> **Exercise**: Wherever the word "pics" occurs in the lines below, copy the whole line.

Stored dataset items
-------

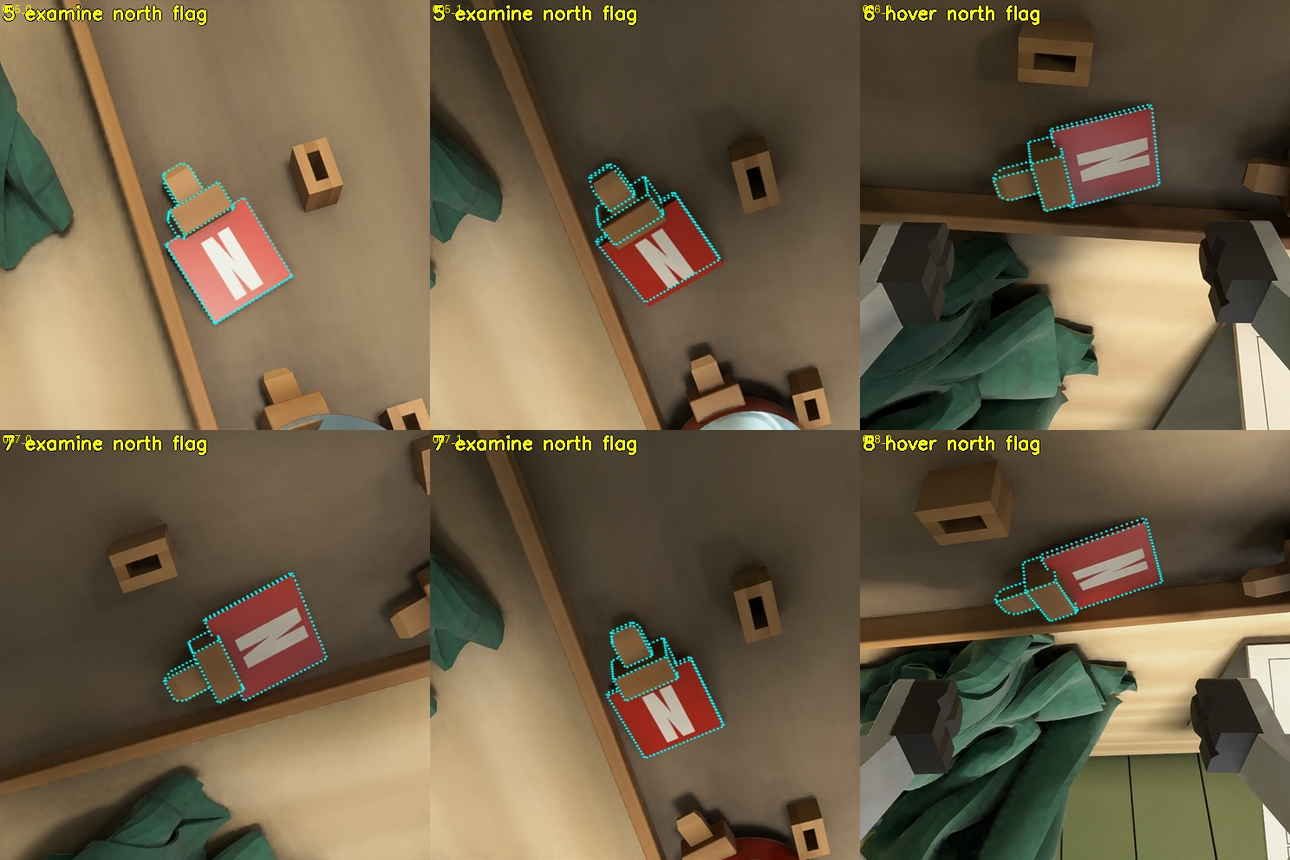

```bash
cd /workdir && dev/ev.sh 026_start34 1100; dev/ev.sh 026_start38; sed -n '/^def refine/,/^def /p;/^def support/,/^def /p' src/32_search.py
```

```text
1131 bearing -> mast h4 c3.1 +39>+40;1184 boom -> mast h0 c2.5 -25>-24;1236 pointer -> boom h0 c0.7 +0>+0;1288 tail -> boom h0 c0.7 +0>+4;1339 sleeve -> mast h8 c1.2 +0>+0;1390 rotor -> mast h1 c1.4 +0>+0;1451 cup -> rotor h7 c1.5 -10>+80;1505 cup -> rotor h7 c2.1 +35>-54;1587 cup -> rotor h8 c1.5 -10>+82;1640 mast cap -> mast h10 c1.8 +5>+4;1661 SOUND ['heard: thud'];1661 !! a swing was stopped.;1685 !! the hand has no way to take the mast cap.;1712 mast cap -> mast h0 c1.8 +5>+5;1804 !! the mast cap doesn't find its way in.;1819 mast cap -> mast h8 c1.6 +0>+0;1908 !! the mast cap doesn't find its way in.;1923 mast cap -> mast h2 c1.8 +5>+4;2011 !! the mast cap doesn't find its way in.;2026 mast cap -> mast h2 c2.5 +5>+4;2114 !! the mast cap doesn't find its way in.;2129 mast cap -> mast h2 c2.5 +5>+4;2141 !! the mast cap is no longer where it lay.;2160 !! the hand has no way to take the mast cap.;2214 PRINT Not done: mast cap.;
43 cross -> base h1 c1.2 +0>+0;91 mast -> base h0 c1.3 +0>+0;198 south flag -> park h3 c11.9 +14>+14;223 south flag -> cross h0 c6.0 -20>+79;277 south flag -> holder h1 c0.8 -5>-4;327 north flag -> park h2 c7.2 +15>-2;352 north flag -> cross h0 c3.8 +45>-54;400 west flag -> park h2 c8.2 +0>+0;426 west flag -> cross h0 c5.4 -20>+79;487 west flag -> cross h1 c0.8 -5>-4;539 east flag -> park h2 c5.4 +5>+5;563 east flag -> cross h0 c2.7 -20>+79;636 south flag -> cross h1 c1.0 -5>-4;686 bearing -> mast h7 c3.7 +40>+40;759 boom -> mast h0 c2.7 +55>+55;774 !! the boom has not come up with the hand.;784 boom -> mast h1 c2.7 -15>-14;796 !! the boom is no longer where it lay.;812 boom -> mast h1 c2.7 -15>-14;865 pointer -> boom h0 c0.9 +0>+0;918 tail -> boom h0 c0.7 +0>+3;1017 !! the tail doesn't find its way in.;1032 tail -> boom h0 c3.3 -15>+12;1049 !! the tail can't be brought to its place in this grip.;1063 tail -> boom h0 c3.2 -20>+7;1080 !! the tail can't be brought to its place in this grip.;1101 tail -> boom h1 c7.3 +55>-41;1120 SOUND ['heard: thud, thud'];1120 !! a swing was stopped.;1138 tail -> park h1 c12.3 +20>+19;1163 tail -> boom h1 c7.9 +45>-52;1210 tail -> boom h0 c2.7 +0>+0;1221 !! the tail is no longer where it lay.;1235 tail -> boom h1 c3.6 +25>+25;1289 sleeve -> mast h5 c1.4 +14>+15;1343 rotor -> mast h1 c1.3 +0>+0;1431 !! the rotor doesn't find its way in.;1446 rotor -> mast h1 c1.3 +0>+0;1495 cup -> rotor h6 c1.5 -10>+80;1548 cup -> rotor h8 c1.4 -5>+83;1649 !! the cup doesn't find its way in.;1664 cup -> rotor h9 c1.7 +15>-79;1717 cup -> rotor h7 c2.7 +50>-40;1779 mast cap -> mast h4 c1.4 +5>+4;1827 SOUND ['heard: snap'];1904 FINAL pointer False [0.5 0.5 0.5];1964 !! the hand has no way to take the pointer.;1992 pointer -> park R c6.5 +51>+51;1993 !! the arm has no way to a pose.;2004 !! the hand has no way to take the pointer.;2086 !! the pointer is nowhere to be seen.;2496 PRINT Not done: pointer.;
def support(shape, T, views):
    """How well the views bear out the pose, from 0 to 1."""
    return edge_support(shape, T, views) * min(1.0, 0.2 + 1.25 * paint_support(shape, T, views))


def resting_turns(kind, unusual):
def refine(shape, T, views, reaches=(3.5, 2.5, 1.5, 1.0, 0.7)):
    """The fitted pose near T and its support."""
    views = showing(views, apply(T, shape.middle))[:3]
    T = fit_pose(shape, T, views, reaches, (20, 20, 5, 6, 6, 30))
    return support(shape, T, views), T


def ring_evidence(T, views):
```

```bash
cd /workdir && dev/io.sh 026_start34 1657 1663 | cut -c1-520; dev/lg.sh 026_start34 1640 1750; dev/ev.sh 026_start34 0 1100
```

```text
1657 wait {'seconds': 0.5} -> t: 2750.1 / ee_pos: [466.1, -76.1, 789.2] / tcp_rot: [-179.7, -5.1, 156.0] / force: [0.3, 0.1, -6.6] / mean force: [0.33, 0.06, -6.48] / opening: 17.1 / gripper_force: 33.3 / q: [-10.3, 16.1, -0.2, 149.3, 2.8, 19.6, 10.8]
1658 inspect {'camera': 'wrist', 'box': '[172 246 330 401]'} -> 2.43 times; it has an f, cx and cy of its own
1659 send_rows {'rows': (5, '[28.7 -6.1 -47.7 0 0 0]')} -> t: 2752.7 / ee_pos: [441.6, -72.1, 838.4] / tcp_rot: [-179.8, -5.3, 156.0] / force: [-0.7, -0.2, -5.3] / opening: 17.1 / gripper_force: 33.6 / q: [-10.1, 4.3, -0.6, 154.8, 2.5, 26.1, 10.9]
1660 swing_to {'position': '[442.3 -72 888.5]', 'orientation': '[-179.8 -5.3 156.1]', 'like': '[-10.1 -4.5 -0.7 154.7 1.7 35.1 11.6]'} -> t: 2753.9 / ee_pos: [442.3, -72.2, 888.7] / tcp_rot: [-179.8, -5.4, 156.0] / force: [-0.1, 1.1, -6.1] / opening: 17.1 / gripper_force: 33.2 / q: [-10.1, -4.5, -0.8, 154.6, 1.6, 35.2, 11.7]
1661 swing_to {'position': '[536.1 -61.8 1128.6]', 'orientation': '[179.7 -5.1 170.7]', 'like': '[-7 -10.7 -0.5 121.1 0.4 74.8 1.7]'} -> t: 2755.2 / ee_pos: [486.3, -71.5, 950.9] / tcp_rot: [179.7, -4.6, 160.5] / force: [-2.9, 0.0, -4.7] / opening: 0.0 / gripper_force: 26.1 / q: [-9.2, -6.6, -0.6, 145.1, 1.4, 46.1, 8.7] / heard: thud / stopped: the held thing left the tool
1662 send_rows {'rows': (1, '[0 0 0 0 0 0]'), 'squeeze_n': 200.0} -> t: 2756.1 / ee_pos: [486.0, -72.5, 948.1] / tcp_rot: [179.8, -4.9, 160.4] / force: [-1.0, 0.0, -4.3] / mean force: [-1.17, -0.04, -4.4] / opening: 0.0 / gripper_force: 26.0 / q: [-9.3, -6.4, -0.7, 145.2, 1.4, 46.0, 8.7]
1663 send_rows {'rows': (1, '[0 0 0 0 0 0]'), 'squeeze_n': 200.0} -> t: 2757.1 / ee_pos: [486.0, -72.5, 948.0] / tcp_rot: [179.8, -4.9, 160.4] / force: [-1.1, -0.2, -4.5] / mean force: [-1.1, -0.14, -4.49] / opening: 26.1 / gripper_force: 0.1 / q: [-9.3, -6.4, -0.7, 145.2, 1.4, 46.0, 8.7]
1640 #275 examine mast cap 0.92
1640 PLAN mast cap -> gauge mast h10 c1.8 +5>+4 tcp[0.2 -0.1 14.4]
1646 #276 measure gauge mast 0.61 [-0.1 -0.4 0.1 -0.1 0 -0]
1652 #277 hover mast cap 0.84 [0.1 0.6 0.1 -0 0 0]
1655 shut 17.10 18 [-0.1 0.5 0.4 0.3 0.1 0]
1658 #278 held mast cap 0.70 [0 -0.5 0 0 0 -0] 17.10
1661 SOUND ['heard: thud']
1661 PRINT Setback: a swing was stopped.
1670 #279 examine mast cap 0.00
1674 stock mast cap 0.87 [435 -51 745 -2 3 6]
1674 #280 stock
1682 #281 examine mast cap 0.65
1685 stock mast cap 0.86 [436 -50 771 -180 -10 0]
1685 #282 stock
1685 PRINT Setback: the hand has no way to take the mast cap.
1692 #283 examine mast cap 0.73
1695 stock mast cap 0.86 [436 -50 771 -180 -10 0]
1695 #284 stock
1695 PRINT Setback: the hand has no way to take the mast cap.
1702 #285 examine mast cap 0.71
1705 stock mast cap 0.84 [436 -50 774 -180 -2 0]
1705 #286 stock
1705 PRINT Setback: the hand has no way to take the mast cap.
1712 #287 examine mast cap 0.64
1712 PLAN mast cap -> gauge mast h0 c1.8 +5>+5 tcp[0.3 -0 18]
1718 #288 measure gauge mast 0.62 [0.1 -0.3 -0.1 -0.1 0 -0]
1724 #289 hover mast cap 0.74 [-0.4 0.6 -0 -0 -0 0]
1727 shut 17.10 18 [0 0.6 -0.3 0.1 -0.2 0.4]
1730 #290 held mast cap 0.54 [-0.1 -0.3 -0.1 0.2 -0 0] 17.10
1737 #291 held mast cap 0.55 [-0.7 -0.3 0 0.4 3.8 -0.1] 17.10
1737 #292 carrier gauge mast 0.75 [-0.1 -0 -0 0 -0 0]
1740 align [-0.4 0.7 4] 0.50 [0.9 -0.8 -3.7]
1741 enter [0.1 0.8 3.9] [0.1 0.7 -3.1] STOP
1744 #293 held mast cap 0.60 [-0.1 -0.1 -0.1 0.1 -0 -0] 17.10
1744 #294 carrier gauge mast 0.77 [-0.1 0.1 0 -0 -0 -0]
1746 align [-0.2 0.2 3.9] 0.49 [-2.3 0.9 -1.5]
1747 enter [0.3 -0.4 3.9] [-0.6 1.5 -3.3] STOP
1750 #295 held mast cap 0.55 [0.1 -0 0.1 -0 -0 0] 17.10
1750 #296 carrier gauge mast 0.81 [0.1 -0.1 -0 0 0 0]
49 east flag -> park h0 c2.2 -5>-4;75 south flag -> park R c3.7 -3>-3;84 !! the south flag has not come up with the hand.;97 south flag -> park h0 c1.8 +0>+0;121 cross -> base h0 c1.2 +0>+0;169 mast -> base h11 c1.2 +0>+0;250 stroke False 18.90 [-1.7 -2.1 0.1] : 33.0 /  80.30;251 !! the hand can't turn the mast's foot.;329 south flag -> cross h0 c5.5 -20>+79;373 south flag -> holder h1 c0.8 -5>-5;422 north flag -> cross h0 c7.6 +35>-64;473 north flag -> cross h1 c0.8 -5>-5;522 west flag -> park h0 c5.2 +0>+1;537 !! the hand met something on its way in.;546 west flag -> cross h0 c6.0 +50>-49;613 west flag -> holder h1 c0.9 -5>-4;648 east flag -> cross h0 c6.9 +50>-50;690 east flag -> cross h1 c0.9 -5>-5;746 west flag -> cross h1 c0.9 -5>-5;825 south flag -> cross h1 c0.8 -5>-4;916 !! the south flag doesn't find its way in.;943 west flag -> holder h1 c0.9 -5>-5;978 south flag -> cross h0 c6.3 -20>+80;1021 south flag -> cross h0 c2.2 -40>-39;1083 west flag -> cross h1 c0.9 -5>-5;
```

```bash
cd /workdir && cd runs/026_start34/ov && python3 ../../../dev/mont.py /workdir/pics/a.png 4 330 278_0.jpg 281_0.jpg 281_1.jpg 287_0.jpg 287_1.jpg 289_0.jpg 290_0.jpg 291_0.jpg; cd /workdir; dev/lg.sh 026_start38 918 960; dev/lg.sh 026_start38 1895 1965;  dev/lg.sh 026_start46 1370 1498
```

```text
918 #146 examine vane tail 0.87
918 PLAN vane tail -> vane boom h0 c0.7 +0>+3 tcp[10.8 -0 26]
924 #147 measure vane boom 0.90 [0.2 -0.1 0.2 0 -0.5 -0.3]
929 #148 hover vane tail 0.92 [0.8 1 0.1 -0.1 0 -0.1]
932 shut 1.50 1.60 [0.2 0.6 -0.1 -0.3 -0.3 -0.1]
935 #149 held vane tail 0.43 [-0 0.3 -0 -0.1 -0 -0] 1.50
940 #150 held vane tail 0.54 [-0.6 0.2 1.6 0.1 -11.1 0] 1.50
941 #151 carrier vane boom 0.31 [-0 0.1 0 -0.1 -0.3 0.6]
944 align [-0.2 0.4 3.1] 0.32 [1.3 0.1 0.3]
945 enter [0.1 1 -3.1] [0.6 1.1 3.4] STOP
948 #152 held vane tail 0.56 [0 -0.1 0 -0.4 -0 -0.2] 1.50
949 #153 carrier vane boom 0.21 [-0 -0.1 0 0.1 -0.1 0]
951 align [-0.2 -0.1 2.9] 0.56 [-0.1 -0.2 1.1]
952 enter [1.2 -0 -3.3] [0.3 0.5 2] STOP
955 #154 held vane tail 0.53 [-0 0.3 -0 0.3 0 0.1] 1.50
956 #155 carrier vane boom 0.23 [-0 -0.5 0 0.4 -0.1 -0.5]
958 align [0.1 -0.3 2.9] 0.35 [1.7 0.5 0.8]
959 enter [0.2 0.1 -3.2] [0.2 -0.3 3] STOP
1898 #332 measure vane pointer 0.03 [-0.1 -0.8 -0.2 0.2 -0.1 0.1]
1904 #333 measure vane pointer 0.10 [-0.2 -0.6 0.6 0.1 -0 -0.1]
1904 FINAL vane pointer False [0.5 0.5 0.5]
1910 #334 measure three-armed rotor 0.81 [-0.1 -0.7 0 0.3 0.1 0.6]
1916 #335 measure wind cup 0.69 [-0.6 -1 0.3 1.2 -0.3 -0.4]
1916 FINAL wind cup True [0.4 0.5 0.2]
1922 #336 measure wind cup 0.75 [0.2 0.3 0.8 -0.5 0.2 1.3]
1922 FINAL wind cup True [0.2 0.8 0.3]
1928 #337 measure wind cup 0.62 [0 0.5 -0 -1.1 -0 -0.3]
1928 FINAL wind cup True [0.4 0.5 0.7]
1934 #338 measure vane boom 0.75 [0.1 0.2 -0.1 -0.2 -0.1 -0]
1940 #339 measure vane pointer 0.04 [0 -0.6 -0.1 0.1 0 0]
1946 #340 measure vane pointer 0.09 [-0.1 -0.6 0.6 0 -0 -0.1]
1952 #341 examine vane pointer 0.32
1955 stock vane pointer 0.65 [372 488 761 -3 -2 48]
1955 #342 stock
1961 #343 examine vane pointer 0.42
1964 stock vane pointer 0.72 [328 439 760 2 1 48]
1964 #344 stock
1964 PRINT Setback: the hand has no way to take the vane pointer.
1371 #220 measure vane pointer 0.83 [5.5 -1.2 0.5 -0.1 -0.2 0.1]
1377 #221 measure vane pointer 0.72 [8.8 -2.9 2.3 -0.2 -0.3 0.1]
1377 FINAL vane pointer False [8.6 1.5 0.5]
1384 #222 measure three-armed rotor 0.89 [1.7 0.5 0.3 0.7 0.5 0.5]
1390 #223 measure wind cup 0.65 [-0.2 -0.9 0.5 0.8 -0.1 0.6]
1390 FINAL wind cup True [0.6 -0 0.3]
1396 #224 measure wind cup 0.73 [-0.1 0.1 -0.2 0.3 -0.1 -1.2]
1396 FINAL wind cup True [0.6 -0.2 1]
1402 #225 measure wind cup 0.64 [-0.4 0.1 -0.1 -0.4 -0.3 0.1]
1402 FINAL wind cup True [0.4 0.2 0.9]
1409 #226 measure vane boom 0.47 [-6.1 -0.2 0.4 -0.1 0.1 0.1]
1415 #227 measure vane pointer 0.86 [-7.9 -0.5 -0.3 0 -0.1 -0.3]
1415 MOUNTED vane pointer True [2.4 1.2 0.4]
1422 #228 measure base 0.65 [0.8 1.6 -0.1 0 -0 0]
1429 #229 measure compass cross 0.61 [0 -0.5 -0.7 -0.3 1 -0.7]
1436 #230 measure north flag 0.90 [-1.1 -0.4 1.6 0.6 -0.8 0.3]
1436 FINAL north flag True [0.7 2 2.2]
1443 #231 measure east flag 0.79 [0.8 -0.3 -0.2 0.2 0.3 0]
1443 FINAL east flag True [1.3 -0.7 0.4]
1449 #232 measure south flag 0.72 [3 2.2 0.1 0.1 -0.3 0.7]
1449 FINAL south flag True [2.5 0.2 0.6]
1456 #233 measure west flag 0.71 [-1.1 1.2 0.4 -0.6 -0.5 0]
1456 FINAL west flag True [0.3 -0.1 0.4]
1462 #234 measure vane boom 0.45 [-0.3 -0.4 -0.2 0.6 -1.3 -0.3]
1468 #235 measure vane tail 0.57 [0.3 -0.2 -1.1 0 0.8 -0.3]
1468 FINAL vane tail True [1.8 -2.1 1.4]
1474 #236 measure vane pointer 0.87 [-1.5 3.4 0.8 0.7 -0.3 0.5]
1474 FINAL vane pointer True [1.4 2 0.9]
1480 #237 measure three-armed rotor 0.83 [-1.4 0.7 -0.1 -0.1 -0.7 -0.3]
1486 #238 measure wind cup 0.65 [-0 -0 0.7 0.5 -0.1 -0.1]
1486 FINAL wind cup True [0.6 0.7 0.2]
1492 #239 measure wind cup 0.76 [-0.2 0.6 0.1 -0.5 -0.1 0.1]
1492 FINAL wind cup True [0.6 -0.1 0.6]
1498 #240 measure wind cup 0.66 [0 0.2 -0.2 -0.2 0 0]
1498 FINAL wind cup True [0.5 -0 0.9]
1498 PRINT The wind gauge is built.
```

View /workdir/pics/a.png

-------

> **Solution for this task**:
cd /workdir && cd runs/026_start34/ov && python3 ../../../dev/mont.py /workdir/pics/a.png 4 330 278_0.jpg 281_0.jpg 281_1.jpg 287_0.jpg 287_1.jpg 289_0.jpg 290_0.jpg 291_0.jpg; cd /workdir; dev/lg.sh 026_start38 918 960; dev/lg.sh 026_start38 1895 1965;  dev/lg.sh 026_start46 1370 1498
View /workdir/pics/a.png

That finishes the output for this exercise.